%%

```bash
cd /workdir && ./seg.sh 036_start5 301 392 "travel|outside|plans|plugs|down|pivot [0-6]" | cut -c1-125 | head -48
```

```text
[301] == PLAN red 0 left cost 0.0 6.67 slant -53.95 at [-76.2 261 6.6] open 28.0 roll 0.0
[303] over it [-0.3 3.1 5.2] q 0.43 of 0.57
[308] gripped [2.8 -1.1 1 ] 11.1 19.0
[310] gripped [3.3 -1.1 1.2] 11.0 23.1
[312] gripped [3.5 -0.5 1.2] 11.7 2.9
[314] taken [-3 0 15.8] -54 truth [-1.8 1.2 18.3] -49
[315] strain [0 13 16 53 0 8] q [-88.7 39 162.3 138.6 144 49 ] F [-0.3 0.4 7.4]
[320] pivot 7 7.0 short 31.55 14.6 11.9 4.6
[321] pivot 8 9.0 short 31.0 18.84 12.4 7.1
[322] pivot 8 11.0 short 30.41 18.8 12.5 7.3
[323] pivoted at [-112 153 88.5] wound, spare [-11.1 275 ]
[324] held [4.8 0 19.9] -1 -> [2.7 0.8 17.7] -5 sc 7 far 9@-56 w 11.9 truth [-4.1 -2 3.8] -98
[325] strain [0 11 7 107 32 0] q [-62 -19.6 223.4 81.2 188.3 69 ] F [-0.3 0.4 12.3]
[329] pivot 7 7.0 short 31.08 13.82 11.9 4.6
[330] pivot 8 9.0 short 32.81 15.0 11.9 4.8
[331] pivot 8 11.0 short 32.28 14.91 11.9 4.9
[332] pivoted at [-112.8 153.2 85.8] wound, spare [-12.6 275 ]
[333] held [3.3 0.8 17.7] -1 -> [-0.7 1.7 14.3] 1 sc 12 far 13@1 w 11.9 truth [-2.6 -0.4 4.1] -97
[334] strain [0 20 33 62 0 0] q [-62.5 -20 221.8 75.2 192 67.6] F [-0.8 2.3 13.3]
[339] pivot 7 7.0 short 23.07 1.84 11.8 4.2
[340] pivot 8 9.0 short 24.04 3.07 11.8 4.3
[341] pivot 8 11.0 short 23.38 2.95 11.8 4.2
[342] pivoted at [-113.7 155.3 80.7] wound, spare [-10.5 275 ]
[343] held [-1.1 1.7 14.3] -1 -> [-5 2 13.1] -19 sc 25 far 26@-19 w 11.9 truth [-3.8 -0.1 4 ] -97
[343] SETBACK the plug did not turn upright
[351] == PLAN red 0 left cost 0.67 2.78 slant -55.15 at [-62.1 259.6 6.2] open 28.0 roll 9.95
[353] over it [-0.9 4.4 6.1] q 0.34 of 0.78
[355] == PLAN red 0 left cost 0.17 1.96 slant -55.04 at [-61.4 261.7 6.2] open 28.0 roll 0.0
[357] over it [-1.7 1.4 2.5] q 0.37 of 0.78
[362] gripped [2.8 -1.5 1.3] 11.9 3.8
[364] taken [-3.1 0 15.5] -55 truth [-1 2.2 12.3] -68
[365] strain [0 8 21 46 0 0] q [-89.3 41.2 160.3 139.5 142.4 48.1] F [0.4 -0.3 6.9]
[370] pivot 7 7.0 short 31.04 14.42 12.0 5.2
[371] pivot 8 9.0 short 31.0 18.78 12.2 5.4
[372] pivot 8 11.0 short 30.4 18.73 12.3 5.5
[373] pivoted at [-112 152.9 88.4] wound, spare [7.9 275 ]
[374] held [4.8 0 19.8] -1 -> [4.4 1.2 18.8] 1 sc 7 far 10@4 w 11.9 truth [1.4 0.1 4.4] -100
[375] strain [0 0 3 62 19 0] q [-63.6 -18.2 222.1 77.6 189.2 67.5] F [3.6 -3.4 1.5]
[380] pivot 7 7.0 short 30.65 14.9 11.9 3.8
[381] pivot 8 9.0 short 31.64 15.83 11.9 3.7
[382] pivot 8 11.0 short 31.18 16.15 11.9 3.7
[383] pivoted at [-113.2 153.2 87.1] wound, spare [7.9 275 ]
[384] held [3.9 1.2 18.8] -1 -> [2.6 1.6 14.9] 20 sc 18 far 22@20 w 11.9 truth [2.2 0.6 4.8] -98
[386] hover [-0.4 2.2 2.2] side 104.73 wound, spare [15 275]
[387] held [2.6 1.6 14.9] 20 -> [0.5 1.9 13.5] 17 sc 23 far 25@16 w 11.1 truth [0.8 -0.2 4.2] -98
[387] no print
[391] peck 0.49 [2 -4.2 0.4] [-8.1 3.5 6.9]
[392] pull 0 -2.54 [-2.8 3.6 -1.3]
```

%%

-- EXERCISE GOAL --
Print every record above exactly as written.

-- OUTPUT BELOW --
```bash
cd /workdir && ./seg.sh 036_start5 301 392 "travel|outside|plans|plugs|down|pivot [0-6]" | cut -c1-125 | head -48
```

```text
[301] == PLAN red 0 left cost 0.0 6.67 slant -53.95 at [-76.2 261 6.6] open 28.0 roll 0.0
[303] over it [-0.3 3.1 5.2] q 0.43 of 0.57
[308] gripped [2.8 -1.1 1 ] 11.1 19.0
[310] gripped [3.3 -1.1 1.2] 11.0 23.1
[312] gripped [3.5 -0.5 1.2] 11.7 2.9
[314] taken [-3 0 15.8] -54 truth [-1.8 1.2 18.3] -49
[315] strain [0 13 16 53 0 8] q [-88.7 39 162.3 138.6 144 49 ] F [-0.3 0.4 7.4]
[320] pivot 7 7.0 short 31.55 14.6 11.9 4.6
[321] pivot 8 9.0 short 31.0 18.84 12.4 7.1
[322] pivot 8 11.0 short 30.41 18.8 12.5 7.3
[323] pivoted at [-112 153 88.5] wound, spare [-11.1 275 ]
[324] held [4.8 0 19.9] -1 -> [2.7 0.8 17.7] -5 sc 7 far 9@-56 w 11.9 truth [-4.1 -2 3.8] -98
[325] strain [0 11 7 107 32 0] q [-62 -19.6 223.4 81.2 188.3 69 ] F [-0.3 0.4 12.3]
[329] pivot 7 7.0 short 31.08 13.82 11.9 4.6
[330] pivot 8 9.0 short 32.81 15.0 11.9 4.8
[331] pivot 8 11.0 short 32.28 14.91 11.9 4.9
[332] pivoted at [-112.8 153.2 85.8] wound, spare [-12.6 275 ]
[333] held [3.3 0.8 17.7] -1 -> [-0.7 1.7 14.3] 1 sc 12 far 13@1 w 11.9 truth [-2.6 -0.4 4.1] -97
[334] strain [0 20 33 62 0 0] q [-62.5 -20 221.8 75.2 192 67.6] F [-0.8 2.3 13.3]
[339] pivot 7 7.0 short 23.07 1.84 11.8 4.2
[340] pivot 8 9.0 short 24.04 3.07 11.8 4.3
[341] pivot 8 11.0 short 23.38 2.95 11.8 4.2
[342] pivoted at [-113.7 155.3 80.7] wound, spare [-10.5 275 ]
[343] held [-1.1 1.7 14.3] -1 -> [-5 2 13.1] -19 sc 25 far 26@-19 w 11.9 truth [-3.8 -0.1 4 ] -97
[343] SETBACK the plug did not turn upright
[351] == PLAN red 0 left cost 0.67 2.78 slant -55.15 at [-62.1 259.6 6.2] open 28.0 roll 9.95
[353] over it [-0.9 4.4 6.1] q 0.34 of 0.78
[355] == PLAN red 0 left cost 0.17 1.96 slant -55.04 at [-61.4 261.7 6.2] open 28.0 roll 0.0
[357] over it [-1.7 1.4 2.5] q 0.37 of 0.78
[362] gripped [2.8 -1.5 1.3] 11.9 3.8
[364] taken [-3.1 0 15.5] -55 truth [-1 2.2 12.3] -68
[365] strain [0 8 21 46 0 0] q [-89.3 41.2 160.3 139.5 142.4 48.1] F [0.4 -0.3 6.9]
[370] pivot 7 7.0 short 31.04 14.42 12.0 5.2
[371] pivot 8 9.0 short 31.0 18.78 12.2 5.4
[372] pivot 8 11.0 short 30.4 18.73 12.3 5.5
[373] pivoted at [-112 152.9 88.4] wound, spare [7.9 275 ]
[374] held [4.8 0 19.8] -1 -> [4.4 1.2 18.8] 1 sc 7 far 10@4 w 11.9 truth [1.4 0.1 4.4] -100
[375] strain [0 0 3 62 19 0] q [-63.6 -18.2 222.1 77.6 189.2 67.5] F [3.6 -3.4 1.5]
[380] pivot 7 7.0 short 30.65 14.9 11.9 3.8
[381] pivot 8 9.0 short 31.64 15.83 11.9 3.7
[382] pivot 8 11.0 short 31.18 16.15 11.9 3.7
[383] pivoted at [-113.2 153.2 87.1] wound, spare [7.9 275 ]
[384] held [3.9 1.2 18.8] -1 -> [2.6 1.6 14.9] 20 sc 18 far 22@20 w 11.9 truth [2.2 0.6 4.8] -98
[386] hover [-0.4 2.2 2.2] side 104.73 wound, spare [15 275]
[387] held [2.6 1.6 14.9] 20 -> [0.5 1.9 13.5] 17 sc 23 far 25@16 w 11.1 truth [0.8 -0.2 4.2] -98
[387] no print
[391] peck 0.49 [2 -4.2 0.4] [-8.1 3.5 6.9]
[392] pull 0 -2.54 [-2.8 3.6 -1.3]
```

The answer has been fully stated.